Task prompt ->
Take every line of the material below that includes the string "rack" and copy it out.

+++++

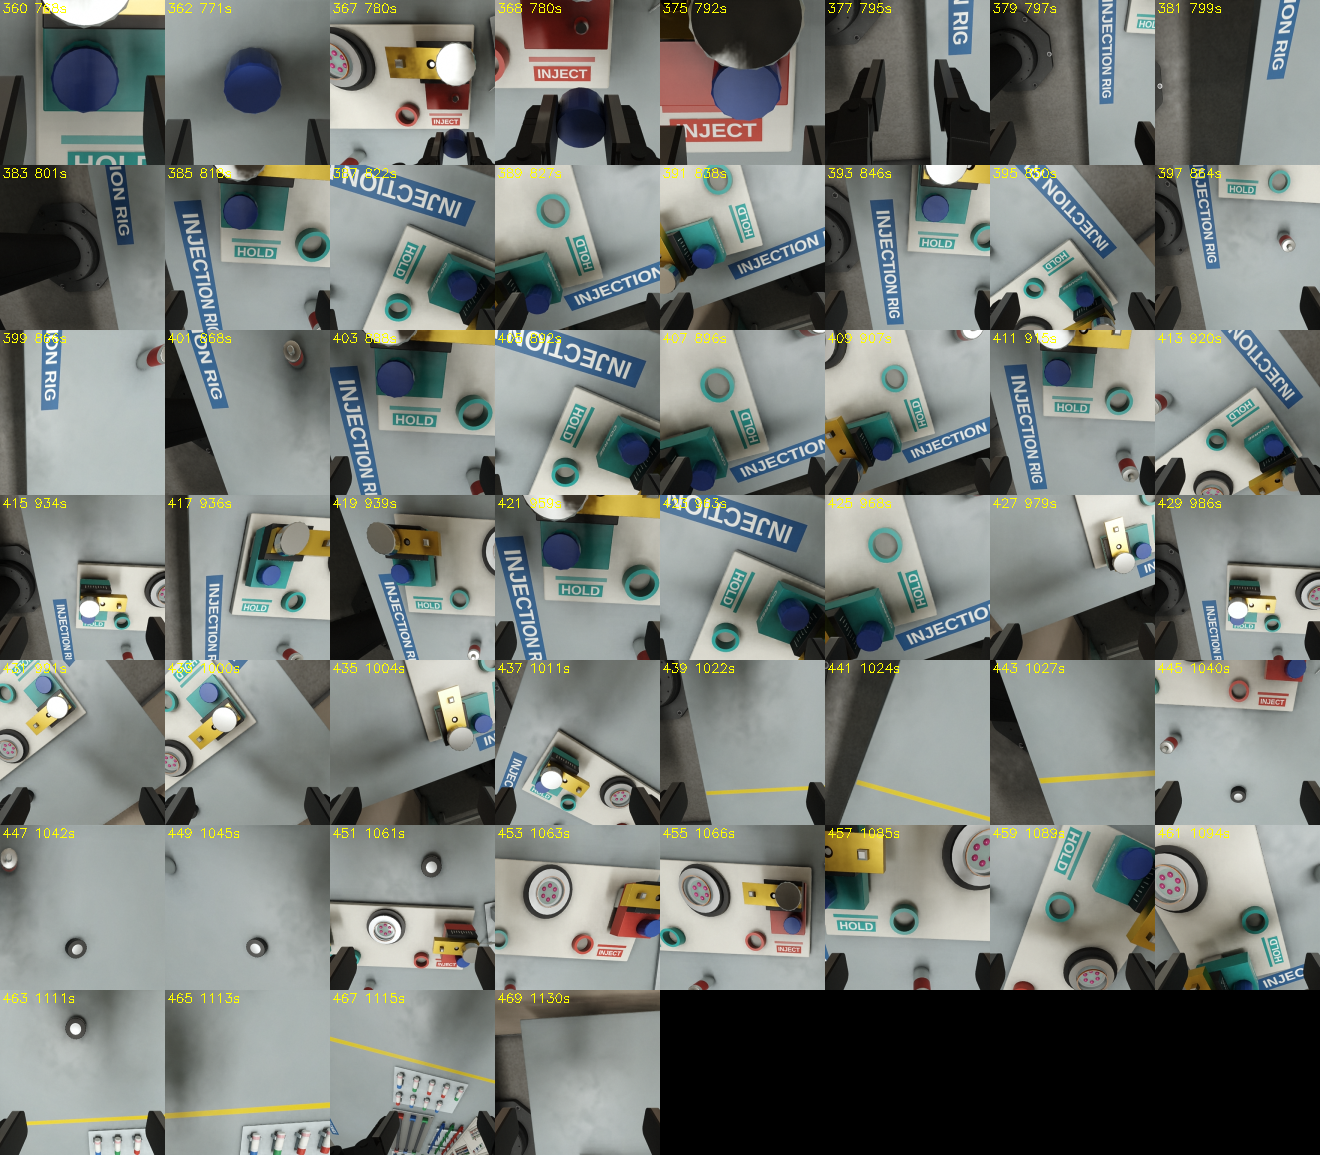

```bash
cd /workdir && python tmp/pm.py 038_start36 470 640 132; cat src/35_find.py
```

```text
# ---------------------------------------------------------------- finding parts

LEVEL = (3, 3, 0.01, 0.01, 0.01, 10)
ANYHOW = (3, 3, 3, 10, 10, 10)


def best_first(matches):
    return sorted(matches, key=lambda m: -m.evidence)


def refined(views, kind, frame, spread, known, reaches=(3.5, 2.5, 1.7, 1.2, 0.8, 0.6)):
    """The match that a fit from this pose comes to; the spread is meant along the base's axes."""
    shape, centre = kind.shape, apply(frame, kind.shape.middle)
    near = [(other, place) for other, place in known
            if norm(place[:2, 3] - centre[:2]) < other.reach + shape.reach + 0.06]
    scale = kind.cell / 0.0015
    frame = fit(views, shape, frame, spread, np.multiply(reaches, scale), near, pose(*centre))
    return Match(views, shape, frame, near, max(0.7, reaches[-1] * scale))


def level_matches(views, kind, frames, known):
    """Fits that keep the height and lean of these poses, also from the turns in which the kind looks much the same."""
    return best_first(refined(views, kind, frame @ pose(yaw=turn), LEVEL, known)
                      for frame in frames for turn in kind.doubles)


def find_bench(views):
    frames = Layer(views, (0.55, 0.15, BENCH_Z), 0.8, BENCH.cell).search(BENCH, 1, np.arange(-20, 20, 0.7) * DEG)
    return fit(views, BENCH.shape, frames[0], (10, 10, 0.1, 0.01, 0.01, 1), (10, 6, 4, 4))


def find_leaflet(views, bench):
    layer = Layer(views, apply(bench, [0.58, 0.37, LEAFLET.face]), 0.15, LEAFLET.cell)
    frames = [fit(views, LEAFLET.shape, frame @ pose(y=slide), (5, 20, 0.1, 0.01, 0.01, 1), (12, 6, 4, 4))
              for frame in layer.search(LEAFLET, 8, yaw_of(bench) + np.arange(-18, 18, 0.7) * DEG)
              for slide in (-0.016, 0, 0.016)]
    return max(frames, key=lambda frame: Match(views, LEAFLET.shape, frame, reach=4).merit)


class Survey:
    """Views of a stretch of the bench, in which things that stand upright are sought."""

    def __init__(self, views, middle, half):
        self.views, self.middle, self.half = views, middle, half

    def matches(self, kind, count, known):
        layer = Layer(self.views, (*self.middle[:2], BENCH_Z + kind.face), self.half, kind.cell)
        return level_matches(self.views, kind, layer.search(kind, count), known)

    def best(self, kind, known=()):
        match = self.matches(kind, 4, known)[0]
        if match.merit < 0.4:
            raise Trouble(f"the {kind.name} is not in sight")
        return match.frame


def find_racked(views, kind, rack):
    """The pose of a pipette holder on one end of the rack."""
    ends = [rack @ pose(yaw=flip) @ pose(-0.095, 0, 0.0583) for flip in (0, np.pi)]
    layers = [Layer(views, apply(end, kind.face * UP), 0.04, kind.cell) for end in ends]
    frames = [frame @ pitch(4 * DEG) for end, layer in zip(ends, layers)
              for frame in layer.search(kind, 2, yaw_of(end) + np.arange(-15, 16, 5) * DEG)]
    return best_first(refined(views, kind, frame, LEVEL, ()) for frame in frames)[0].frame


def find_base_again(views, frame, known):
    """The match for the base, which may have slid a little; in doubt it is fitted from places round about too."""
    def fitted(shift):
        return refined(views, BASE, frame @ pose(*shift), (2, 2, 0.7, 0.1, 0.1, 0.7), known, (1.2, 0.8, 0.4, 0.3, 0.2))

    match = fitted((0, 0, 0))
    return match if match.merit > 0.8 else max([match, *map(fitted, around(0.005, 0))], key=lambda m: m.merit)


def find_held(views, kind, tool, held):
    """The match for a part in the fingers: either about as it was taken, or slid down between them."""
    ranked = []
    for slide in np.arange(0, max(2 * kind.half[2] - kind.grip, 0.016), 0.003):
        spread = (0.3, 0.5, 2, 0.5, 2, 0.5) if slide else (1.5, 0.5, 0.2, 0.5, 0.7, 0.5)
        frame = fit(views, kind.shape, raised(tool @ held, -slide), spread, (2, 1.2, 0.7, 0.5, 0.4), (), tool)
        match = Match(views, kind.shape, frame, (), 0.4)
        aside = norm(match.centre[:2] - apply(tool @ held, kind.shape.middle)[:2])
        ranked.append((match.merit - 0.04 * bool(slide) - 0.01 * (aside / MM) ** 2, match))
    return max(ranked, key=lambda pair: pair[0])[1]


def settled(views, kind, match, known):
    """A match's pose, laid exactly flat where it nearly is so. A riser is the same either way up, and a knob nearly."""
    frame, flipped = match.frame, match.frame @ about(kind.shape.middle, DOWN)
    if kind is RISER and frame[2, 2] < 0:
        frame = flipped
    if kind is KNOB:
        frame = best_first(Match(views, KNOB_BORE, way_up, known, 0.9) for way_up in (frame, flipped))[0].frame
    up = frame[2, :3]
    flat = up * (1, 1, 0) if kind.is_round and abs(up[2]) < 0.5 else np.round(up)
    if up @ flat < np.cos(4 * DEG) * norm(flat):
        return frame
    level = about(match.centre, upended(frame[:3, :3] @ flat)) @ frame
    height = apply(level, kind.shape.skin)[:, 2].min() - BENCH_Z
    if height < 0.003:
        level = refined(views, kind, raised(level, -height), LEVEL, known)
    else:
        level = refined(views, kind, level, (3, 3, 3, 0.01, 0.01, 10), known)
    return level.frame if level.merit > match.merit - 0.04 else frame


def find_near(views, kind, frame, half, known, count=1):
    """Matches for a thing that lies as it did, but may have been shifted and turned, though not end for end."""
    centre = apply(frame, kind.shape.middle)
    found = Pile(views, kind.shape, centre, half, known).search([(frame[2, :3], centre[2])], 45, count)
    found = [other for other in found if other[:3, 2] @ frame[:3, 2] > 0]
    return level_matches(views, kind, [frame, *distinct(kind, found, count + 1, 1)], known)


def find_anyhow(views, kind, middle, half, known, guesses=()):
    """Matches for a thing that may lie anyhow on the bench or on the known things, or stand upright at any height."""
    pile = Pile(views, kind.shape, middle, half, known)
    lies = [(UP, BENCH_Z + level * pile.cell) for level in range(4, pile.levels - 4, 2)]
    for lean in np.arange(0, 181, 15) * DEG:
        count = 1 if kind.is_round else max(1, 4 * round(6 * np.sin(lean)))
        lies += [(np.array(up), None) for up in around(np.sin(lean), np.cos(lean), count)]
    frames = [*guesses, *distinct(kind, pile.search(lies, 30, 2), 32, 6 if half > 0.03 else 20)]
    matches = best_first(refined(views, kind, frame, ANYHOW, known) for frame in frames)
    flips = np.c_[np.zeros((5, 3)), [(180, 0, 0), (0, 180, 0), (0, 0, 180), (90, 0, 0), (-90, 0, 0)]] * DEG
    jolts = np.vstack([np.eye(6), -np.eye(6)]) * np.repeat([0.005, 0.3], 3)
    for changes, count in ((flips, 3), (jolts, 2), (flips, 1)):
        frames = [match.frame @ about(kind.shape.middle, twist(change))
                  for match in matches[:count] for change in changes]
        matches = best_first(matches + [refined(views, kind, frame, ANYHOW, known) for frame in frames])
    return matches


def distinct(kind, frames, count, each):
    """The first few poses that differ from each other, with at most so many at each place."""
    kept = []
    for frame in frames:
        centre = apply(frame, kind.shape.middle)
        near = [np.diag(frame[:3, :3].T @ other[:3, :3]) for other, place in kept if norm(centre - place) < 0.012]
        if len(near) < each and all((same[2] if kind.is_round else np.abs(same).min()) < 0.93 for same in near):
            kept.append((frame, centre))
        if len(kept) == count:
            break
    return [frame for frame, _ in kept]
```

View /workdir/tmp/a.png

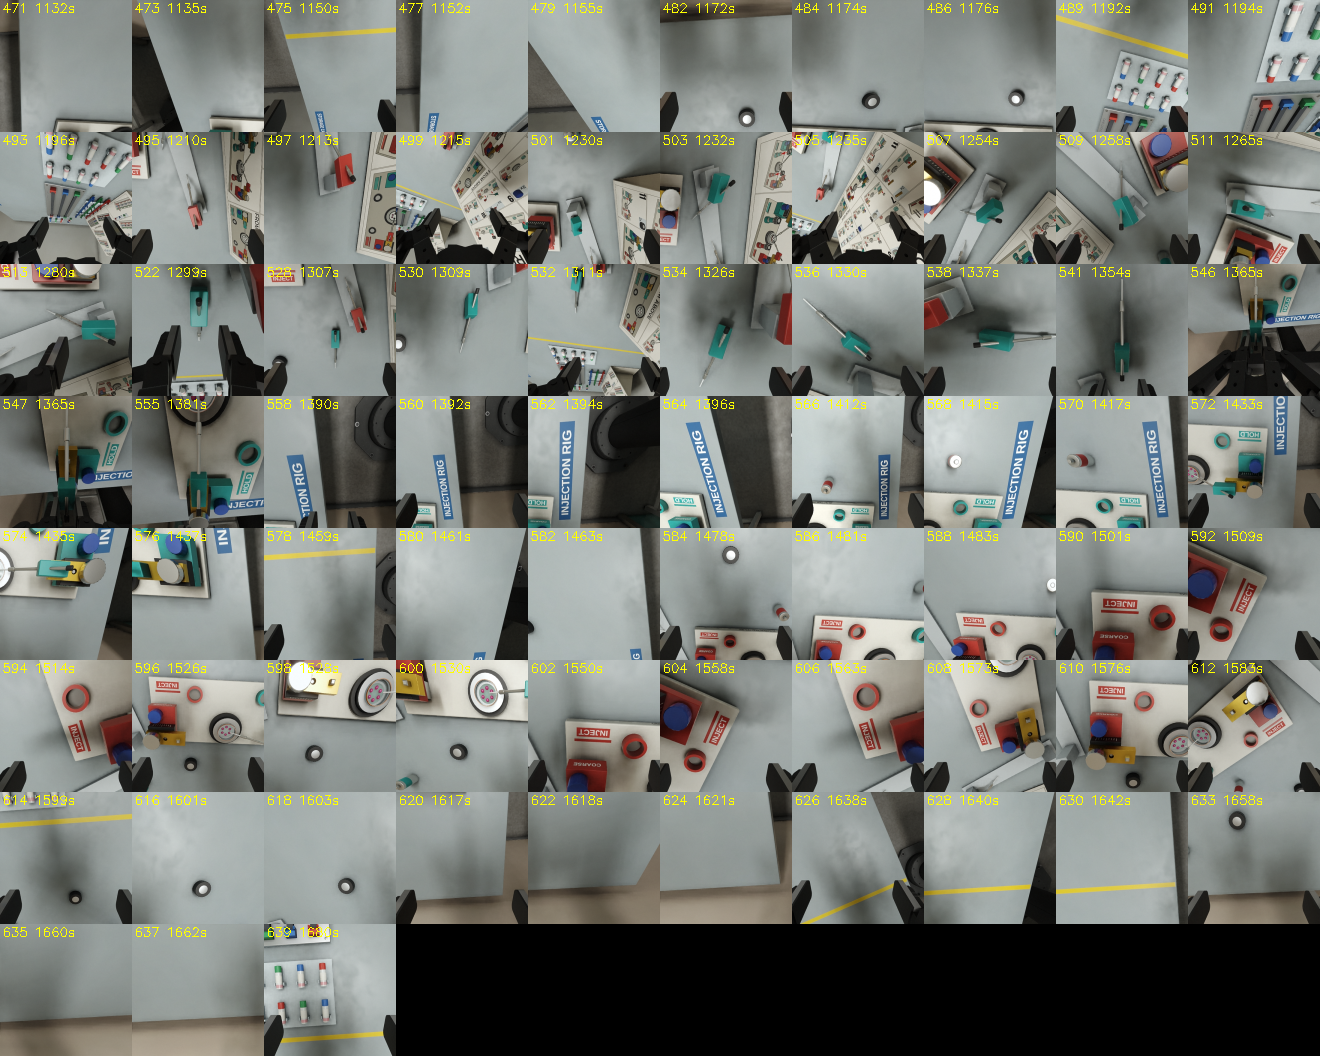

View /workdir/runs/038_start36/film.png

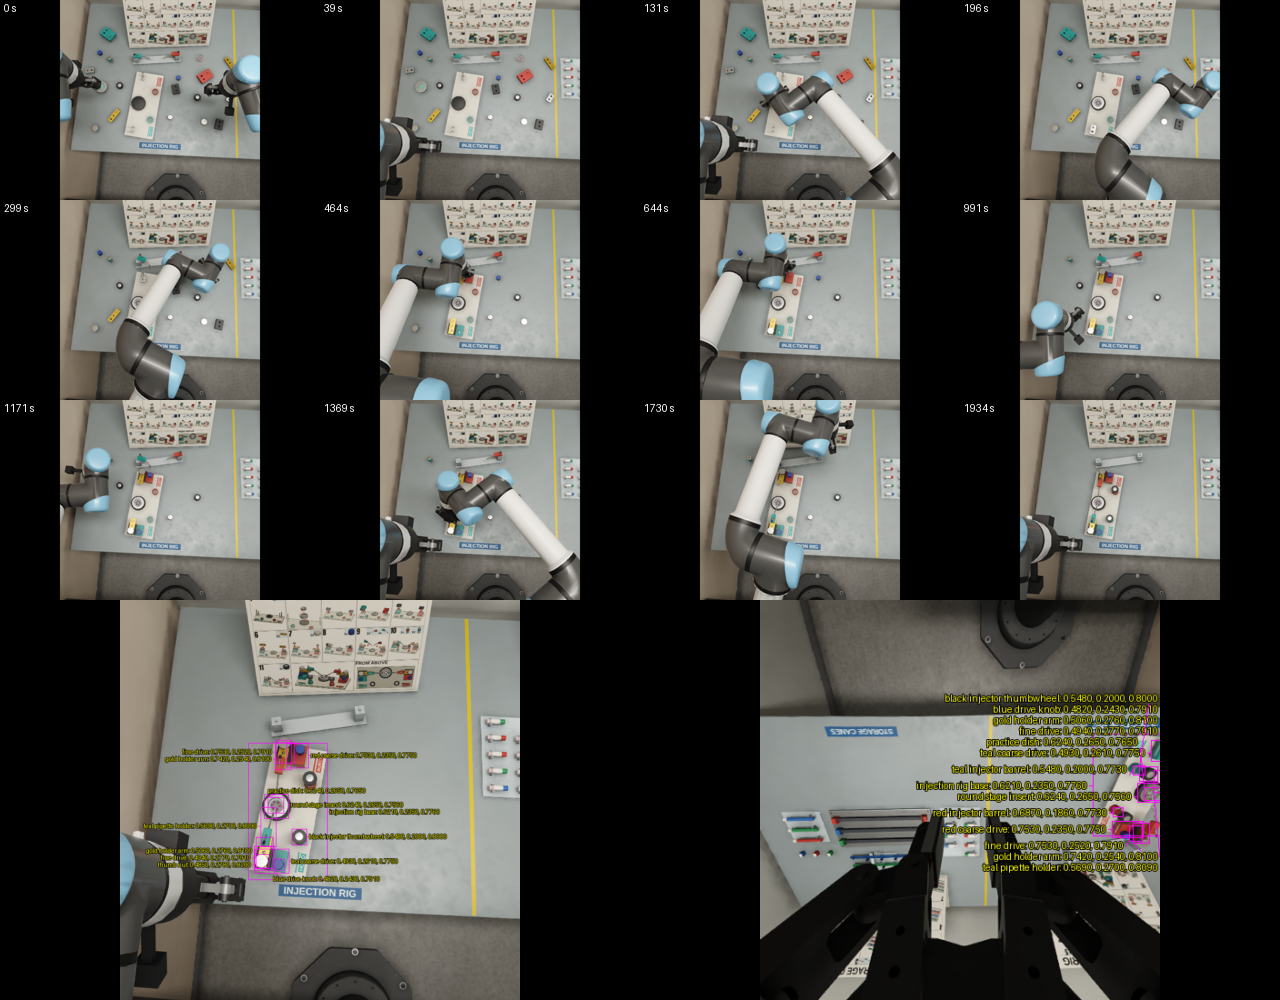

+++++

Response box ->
def find_racked(views, kind, rack):
    """The pose of a pipette holder on one end of the rack."""
    ends = [rack @ pose(yaw=flip) @ pose(-0.095, 0, 0.0583) for flip in (0, np.pi)]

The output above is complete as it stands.